(Artikel ini diposting sebagai bentuk rasa syukur terhadap sosok-sosok yang pernah menjadi teman terbaik saya, seaneh apapun gaya mereka. Juga perasaan bahagia karena dini hari ini, Kompasiana ‘sedang malas’ lemot hingga saya bisa banyak ber-silaturahim ke Kompasianers lengkap dengan jejak vote serta komen di rumah maya mereka. Thank’s sahabat, thank’s Kompasiana, dan tak lupa juga, tararengkiyu buat Pak Erte –yang sebetulnya tak terlalu saya kenali orangnya tapi saya pahami tanda-tangannya hahahay...-. Semoga bermanfaat bagi sobat maya semuanya…^_).
***
Komunitas yang aneh. Seringkali saya tak sadar bahwa ternyata telah begitu banyak ‘negara’ yang tercipta dalam hidup saya. Lengkap dengan struktur jabatan dan aturan mainnya sendiri-sendiri, yang walaupun terbentuk tanpa aklamasi atau melalui proses pemilihan sama sekali, namun tetap diamini sebagai sebuah kesepakatan yang alami.
Dan berbeda dengan struktur keluarga di mana saya tetap dan terus menjadi ‘anak kecil abadi’ bagi orang tua, yang selalu diwanti-wanti saat sedang apa atau di mana tanpa peduli sudah berapa banyak usia dan ‘jam terbang’ saya, dalam negara ini saya bisa dan bebas untuk menjadi apa saja. Kadang menjadi tameng dan pucuk, walau tak jarang cuma jadi buntut atau mungkin sekedar isi perut. Benar-benar negara yang aneh... yang seringkali lebih saya kenal sebagai genk teman main, kelompok sobat sekolah, sohib kampus, atau yang lebih serius seperti jaringan rekan kerja dan mitra bisnis.
Dalam kelompok pertemanan itulah saya menemukan jawaban yang lain tentang kenapa saya bisa memiliki kehidupan yang tak biasa: Teman tim yang tepat.
Tahukah kau apa watak terkeras dari sejarah? Selalu berulang-ulang! Sebuah jawaban yang cukup aneh, terutama bila mengingat betapa kehidupan seringkali terlihat begitu dinamis dengan berbagai macam peradabannya yang gemar membuat kita tercengang dan ternganga-nganga.
Tapi memang watak itulah yang kerap saya temui dalam hampir semua kelompok pertemanan saya. Selalu saja ada teman yang entah mengapa kemudian menjadi sosok yang paling diandalkan, atau menjadi yang paling ‘dituakan’, yang paling disayang dan dimaklumi segala tindakannya karena mungkin dia yang paling muda atau yang paling lemah, yang spesialis didaulat untuk selalu jadi badut dengan segala banyolan dan tingkah lucunya, dan... tentu saja yang paling membuat sebal karena sikap noraks, konyol dan katroksnya!

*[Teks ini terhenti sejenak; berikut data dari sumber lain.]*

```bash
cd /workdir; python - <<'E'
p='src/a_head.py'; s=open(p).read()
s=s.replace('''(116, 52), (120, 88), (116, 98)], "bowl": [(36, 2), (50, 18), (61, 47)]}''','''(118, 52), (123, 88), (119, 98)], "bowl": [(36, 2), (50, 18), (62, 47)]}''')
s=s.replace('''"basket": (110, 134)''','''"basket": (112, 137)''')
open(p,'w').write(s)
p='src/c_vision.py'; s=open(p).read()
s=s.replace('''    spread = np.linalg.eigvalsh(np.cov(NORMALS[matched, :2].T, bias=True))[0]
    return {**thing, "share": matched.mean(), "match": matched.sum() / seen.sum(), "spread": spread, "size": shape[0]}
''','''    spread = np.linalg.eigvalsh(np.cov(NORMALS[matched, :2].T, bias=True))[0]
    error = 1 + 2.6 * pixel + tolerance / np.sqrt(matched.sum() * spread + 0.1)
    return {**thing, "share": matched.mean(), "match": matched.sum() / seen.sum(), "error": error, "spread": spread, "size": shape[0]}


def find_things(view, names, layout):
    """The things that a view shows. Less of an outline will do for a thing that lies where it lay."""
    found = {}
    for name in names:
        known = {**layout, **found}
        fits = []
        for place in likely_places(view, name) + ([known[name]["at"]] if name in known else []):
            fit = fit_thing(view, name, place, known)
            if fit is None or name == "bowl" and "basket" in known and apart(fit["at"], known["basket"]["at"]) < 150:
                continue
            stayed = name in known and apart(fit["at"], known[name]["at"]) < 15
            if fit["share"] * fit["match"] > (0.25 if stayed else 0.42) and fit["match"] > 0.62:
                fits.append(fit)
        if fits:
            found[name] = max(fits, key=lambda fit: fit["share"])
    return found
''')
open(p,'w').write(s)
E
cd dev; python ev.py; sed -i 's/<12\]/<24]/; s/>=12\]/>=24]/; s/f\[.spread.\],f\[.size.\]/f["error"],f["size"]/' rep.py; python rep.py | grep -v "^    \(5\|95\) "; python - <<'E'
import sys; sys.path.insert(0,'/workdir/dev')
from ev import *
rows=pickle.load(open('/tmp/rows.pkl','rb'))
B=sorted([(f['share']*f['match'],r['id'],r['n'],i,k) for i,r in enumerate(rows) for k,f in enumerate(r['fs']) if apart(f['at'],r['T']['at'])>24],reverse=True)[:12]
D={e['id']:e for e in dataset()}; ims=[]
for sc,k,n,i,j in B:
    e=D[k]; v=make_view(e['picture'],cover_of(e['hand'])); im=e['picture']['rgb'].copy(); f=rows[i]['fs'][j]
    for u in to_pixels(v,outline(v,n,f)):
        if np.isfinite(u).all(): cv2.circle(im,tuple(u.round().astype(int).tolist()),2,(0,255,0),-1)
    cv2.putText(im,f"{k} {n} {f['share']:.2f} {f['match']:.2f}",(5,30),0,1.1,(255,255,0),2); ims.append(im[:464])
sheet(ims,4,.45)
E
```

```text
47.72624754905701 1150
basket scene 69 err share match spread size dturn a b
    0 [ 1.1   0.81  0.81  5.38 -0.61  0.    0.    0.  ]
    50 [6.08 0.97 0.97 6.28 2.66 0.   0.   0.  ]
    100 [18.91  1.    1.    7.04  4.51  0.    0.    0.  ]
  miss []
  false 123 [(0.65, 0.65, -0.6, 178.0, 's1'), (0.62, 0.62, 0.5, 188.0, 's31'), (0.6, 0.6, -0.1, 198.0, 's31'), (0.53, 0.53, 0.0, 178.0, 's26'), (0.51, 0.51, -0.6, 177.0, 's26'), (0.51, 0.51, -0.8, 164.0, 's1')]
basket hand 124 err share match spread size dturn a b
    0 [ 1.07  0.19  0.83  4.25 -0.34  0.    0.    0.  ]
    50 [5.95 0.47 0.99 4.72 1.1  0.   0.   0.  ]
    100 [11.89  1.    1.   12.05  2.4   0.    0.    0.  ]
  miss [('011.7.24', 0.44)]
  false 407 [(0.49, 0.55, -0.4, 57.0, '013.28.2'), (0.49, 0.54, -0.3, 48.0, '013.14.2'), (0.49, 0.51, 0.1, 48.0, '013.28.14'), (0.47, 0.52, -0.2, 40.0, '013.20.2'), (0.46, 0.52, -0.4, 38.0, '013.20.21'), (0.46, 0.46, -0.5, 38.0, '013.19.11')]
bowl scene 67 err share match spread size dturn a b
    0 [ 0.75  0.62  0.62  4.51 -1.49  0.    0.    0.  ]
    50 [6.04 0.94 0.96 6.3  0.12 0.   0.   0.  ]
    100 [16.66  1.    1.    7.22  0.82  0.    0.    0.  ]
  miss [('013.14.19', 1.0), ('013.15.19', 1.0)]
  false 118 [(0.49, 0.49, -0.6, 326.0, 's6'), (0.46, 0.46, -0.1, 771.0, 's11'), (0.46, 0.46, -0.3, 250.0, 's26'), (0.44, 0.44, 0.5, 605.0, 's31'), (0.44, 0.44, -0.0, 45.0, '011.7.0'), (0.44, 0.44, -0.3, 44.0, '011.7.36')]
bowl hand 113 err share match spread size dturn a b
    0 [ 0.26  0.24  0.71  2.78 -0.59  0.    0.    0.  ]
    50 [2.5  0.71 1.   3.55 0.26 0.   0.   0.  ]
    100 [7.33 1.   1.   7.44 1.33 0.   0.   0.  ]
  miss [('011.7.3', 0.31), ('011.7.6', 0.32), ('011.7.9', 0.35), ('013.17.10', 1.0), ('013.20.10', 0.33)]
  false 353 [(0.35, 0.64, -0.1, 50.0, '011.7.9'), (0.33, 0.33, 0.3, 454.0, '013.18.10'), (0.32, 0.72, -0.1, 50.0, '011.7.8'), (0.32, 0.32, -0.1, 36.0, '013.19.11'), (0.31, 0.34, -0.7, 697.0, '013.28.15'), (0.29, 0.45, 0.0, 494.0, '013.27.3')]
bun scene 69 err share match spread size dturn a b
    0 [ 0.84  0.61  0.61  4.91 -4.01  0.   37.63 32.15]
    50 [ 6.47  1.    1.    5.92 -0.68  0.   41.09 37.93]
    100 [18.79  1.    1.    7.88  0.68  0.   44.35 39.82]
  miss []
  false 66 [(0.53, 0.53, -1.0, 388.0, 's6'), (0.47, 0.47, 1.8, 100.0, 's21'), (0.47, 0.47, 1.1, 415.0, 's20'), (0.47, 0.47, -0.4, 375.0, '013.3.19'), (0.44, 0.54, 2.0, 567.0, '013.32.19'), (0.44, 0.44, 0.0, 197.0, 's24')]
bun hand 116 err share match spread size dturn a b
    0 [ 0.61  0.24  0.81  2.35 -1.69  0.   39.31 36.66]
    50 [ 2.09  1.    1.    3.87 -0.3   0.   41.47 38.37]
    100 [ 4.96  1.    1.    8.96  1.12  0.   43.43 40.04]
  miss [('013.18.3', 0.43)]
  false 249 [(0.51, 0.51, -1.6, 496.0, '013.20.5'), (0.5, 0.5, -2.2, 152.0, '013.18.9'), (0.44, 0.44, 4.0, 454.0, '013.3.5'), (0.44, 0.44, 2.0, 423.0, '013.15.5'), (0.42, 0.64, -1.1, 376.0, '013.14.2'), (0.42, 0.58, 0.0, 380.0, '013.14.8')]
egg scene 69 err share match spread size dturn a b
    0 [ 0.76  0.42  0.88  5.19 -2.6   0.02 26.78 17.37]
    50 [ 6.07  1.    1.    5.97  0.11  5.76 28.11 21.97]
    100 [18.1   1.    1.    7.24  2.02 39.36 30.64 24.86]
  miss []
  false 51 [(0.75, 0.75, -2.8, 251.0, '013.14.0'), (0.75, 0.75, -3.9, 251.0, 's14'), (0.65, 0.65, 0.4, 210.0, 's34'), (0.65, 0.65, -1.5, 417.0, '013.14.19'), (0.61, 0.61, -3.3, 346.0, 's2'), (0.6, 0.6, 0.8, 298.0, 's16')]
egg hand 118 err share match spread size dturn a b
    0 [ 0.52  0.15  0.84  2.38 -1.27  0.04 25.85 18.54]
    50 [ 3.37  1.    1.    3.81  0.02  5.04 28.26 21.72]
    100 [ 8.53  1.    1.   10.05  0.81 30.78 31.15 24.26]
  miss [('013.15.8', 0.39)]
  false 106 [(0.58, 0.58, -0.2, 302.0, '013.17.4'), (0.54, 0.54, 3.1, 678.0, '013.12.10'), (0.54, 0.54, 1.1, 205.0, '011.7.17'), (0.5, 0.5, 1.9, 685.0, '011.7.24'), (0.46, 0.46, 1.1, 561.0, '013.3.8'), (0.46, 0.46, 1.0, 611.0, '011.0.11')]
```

Dengan segala keajaiban serta ketidak sepahaman di dalamnya itulah saya menghabiskan begitu banyak waktu bersama mereka, bermasalah dan menyelesaikannya, berkeinginan dan menjadikannya, juga saling memberi dan berbagi: Dalam sebuah kelompok tim yang solid. Bahkan juga terhadap teman yang biang kerok dan brengsek tersebut!
Bersama teman tim yang tepat itu saya kemudian berkembang, serta memiliki kepercayaan diri yang begitu tinggi. Bersama mereka saya tahu bahwa saya mampu untuk melakukan apapun atau menjadi siapapun, dan menghilangkan semua ‘batasan’ yang ada dalam diri saya.
Saya tahu harus bertemu siapa ketika ingin ide saya didengar, ketika saya butuh modal, butuh orang, butuh tempat, butuh kendaraan, atau sekedar butuh seseorang yang tak sungkan untuk mencaci-maki saya sebagai bentuk lain dari introspeksi diri.
Saya juga tahu harus menghubungi siapa saat saya hanya ingin kumpul bareng, sekedar jalan atau ‘tereak-tereak’ dengan suara fals sambil gitaran di pinggir jalan, konvoi motor sampai pagi dan pulangnya terpental karena ban belakang bocor di jalan menurun saat kecepatan nyaris 100 km/jam, hang out di villa, atau ngopi di pinggir laut sambil curhat dan berbicara tentang banyak mimpi yang mendunia.